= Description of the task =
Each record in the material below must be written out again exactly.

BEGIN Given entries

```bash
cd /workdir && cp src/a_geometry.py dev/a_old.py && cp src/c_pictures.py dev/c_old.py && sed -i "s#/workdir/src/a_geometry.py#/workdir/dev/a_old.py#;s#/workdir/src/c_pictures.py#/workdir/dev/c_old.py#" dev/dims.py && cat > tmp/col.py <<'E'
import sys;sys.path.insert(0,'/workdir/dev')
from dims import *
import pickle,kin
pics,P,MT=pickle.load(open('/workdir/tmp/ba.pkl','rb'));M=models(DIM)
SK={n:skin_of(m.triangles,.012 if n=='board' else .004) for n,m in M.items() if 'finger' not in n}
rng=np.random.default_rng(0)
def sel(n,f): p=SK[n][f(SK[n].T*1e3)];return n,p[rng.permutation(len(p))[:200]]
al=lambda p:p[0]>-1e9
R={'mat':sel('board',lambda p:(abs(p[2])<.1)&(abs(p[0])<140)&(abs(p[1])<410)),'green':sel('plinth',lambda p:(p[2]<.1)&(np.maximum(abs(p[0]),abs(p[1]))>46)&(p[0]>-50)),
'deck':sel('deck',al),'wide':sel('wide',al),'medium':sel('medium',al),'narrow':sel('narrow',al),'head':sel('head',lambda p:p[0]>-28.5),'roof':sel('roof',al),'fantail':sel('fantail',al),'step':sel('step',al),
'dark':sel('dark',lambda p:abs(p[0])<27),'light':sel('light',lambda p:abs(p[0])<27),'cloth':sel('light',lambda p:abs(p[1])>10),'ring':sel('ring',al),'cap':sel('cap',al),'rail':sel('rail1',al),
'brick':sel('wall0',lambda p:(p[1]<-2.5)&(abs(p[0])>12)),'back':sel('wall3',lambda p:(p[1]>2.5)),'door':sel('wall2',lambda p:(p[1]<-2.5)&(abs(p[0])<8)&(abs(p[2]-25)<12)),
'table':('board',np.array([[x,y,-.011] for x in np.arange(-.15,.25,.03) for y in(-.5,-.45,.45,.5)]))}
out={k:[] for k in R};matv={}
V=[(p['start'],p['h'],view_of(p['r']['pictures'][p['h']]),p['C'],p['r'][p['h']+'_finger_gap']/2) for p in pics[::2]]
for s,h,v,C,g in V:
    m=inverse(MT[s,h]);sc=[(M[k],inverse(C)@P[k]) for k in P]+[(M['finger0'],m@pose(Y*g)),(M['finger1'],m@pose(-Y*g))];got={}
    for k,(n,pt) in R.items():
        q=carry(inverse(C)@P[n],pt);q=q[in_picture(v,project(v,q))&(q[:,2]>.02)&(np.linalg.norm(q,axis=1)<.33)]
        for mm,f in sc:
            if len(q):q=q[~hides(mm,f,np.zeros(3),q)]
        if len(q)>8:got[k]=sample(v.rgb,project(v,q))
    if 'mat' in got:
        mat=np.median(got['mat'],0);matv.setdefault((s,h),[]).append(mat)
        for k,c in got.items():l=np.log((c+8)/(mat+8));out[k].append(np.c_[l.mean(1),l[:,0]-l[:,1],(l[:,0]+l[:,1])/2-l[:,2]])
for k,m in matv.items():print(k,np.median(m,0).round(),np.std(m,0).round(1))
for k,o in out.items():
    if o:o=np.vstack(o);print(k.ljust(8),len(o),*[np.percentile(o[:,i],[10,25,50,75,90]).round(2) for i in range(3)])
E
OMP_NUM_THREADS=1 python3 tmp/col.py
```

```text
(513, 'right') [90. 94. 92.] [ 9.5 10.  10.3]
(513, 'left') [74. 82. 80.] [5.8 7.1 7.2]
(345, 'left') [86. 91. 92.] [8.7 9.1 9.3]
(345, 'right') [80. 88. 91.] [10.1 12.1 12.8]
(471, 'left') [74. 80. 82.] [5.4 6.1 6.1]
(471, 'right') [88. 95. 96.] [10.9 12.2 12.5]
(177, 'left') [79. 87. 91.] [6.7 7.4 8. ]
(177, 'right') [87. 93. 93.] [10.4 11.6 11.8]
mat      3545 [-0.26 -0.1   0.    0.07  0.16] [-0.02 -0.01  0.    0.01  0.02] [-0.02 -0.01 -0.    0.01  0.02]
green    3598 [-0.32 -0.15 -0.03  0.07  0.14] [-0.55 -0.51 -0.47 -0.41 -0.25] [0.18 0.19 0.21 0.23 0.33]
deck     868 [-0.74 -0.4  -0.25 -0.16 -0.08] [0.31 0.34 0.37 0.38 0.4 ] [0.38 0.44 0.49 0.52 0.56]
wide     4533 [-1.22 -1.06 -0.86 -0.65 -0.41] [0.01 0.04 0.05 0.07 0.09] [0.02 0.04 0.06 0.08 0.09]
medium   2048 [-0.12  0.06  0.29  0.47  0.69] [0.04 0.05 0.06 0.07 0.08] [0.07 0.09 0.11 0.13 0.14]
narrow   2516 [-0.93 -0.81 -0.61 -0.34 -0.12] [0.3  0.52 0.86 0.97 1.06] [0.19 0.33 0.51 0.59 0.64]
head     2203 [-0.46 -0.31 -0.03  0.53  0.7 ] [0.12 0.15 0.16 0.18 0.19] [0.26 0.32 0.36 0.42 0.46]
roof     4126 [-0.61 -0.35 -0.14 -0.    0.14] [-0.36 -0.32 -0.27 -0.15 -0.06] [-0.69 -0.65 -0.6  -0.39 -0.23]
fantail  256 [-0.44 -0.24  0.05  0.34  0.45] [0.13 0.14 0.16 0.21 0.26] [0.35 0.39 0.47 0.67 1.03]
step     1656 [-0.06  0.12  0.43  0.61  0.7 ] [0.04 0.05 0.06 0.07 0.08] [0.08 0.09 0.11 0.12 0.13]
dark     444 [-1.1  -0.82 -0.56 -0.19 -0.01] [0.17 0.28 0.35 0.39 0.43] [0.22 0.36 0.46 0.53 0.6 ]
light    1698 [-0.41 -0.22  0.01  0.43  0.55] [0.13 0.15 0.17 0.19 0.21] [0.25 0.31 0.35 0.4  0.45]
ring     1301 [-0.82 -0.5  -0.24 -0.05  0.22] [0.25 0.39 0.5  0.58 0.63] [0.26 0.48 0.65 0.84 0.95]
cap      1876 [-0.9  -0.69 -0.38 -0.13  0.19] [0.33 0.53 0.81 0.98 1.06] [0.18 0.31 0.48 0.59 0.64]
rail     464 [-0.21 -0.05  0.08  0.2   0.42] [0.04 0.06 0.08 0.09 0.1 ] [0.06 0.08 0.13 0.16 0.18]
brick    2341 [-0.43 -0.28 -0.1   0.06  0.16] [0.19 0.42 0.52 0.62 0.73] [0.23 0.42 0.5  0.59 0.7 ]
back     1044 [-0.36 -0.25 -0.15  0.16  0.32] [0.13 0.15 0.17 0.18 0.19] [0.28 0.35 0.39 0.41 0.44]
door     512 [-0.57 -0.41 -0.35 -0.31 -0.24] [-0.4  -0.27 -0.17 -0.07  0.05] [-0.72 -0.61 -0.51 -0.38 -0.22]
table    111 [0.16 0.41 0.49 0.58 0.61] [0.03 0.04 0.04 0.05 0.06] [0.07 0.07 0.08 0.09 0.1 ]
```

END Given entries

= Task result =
```bash
cd /workdir && cp src/a_geometry.py dev/a_old.py && cp src/c_pictures.py dev/c_old.py && sed -i "s#/workdir/src/a_geometry.py#/workdir/dev/a_old.py#;s#/workdir/src/c_pictures.py#/workdir/dev/c_old.py#" dev/dims.py && cat > tmp/col.py <<'E'
import sys;sys.path.insert(0,'/workdir/dev')
from dims import *
import pickle,kin
pics,P,MT=pickle.load(open('/workdir/tmp/ba.pkl','rb'));M=models(DIM)
SK={n:skin_of(m.triangles,.012 if n=='board' else .004) for n,m in M.items() if 'finger' not in n}
rng=np.random.default_rng(0)
def sel(n,f): p=SK[n][f(SK[n].T*1e3)];return n,p[rng.permutation(len(p))[:200]]
al=lambda p:p[0]>-1e9
R={'mat':sel('board',lambda p:(abs(p[2])<.1)&(abs(p[0])<140)&(abs(p[1])<410)),'green':sel('plinth',lambda p:(p[2]<.1)&(np.maximum(abs(p[0]),abs(p[1]))>46)&(p[0]>-50)),
'deck':sel('deck',al),'wide':sel('wide',al),'medium':sel('medium',al),'narrow':sel('narrow',al),'head':sel('head',lambda p:p[0]>-28.5),'roof':sel('roof',al),'fantail':sel('fantail',al),'step':sel('step',al),
'dark':sel('dark',lambda p:abs(p[0])<27),'light':sel('light',lambda p:abs(p[0])<27),'cloth':sel('light',lambda p:abs(p[1])>10),'ring':sel('ring',al),'cap':sel('cap',al),'rail':sel('rail1',al),
'brick':sel('wall0',lambda p:(p[1]<-2.5)&(abs(p[0])>12)),'back':sel('wall3',lambda p:(p[1]>2.5)),'door':sel('wall2',lambda p:(p[1]<-2.5)&(abs(p[0])<8)&(abs(p[2]-25)<12)),
'table':('board',np.array([[x,y,-.011] for x in np.arange(-.15,.25,.03) for y in(-.5,-.45,.45,.5)]))}
out={k:[] for k in R};matv={}
V=[(p['start'],p['h'],view_of(p['r']['pictures'][p['h']]),p['C'],p['r'][p['h']+'_finger_gap']/2) for p in pics[::2]]
for s,h,v,C,g in V:
    m=inverse(MT[s,h]);sc=[(M[k],inverse(C)@P[k]) for k in P]+[(M['finger0'],m@pose(Y*g)),(M['finger1'],m@pose(-Y*g))];got={}
    for k,(n,pt) in R.items():
        q=carry(inverse(C)@P[n],pt);q=q[in_picture(v,project(v,q))&(q[:,2]>.02)&(np.linalg.norm(q,axis=1)<.33)]
        for mm,f in sc:
            if len(q):q=q[~hides(mm,f,np.zeros(3),q)]
        if len(q)>8:got[k]=sample(v.rgb,project(v,q))
    if 'mat' in got:
        mat=np.median(got['mat'],0);matv.setdefault((s,h),[]).append(mat)
        for k,c in got.items():l=np.log((c+8)/(mat+8));out[k].append(np.c_[l.mean(1),l[:,0]-l[:,1],(l[:,0]+l[:,1])/2-l[:,2]])
for k,m in matv.items():print(k,np.median(m,0).round(),np.std(m,0).round(1))
for k,o in out.items():
    if o:o=np.vstack(o);print(k.ljust(8),len(o),*[np.percentile(o[:,i],[10,25,50,75,90]).round(2) for i in range(3)])
E
OMP_NUM_THREADS=1 python3 tmp/col.py
```

```text
(513, 'right') [90. 94. 92.] [ 9.5 10.  10.3]
(513, 'left') [74. 82. 80.] [5.8 7.1 7.2]
(345, 'left') [86. 91. 92.] [8.7 9.1 9.3]
(345, 'right') [80. 88. 91.] [10.1 12.1 12.8]
(471, 'left') [74. 80. 82.] [5.4 6.1 6.1]
(471, 'right') [88. 95. 96.] [10.9 12.2 12.5]
(177, 'left') [79. 87. 91.] [6.7 7.4 8. ]
(177, 'right') [87. 93. 93.] [10.4 11.6 11.8]
mat      3545 [-0.26 -0.1   0.    0.07  0.16] [-0.02 -0.01  0.    0.01  0.02] [-0.02 -0.01 -0.    0.01  0.02]
green    3598 [-0.32 -0.15 -0.03  0.07  0.14] [-0.55 -0.51 -0.47 -0.41 -0.25] [0.18 0.19 0.21 0.23 0.33]
deck     868 [-0.74 -0.4  -0.25 -0.16 -0.08] [0.31 0.34 0.37 0.38 0.4 ] [0.38 0.44 0.49 0.52 0.56]
wide     4533 [-1.22 -1.06 -0.86 -0.65 -0.41] [0.01 0.04 0.05 0.07 0.09] [0.02 0.04 0.06 0.08 0.09]
medium   2048 [-0.12  0.06  0.29  0.47  0.69] [0.04 0.05 0.06 0.07 0.08] [0.07 0.09 0.11 0.13 0.14]
narrow   2516 [-0.93 -0.81 -0.61 -0.34 -0.12] [0.3  0.52 0.86 0.97 1.06] [0.19 0.33 0.51 0.59 0.64]
head     2203 [-0.46 -0.31 -0.03  0.53  0.7 ] [0.12 0.15 0.16 0.18 0.19] [0.26 0.32 0.36 0.42 0.46]
roof     4126 [-0.61 -0.35 -0.14 -0.    0.14] [-0.36 -0.32 -0.27 -0.15 -0.06] [-0.69 -0.65 -0.6  -0.39 -0.23]
fantail  256 [-0.44 -0.24  0.05  0.34  0.45] [0.13 0.14 0.16 0.21 0.26] [0.35 0.39 0.47 0.67 1.03]
step     1656 [-0.06  0.12  0.43  0.61  0.7 ] [0.04 0.05 0.06 0.07 0.08] [0.08 0.09 0.11 0.12 0.13]
dark     444 [-1.1  -0.82 -0.56 -0.19 -0.01] [0.17 0.28 0.35 0.39 0.43] [0.22 0.36 0.46 0.53 0.6 ]
light    1698 [-0.41 -0.22  0.01  0.43  0.55] [0.13 0.15 0.17 0.19 0.21] [0.25 0.31 0.35 0.4  0.45]
ring     1301 [-0.82 -0.5  -0.24 -0.05  0.22] [0.25 0.39 0.5  0.58 0.63] [0.26 0.48 0.65 0.84 0.95]
cap      1876 [-0.9  -0.69 -0.38 -0.13  0.19] [0.33 0.53 0.81 0.98 1.06] [0.18 0.31 0.48 0.59 0.64]
rail     464 [-0.21 -0.05  0.08  0.2   0.42] [0.04 0.06 0.08 0.09 0.1 ] [0.06 0.08 0.13 0.16 0.18]
brick    2341 [-0.43 -0.28 -0.1   0.06  0.16] [0.19 0.42 0.52 0.62 0.73] [0.23 0.42 0.5  0.59 0.7 ]
back     1044 [-0.36 -0.25 -0.15  0.16  0.32] [0.13 0.15 0.17 0.18 0.19] [0.28 0.35 0.39 0.41 0.44]
door     512 [-0.57 -0.41 -0.35 -0.31 -0.24] [-0.4  -0.27 -0.17 -0.07  0.05] [-0.72 -0.61 -0.51 -0.38 -0.22]
table    111 [0.16 0.41 0.49 0.58 0.61] [0.03 0.04 0.04 0.05 0.06] [0.07 0.07 0.08 0.09 0.1 ]
```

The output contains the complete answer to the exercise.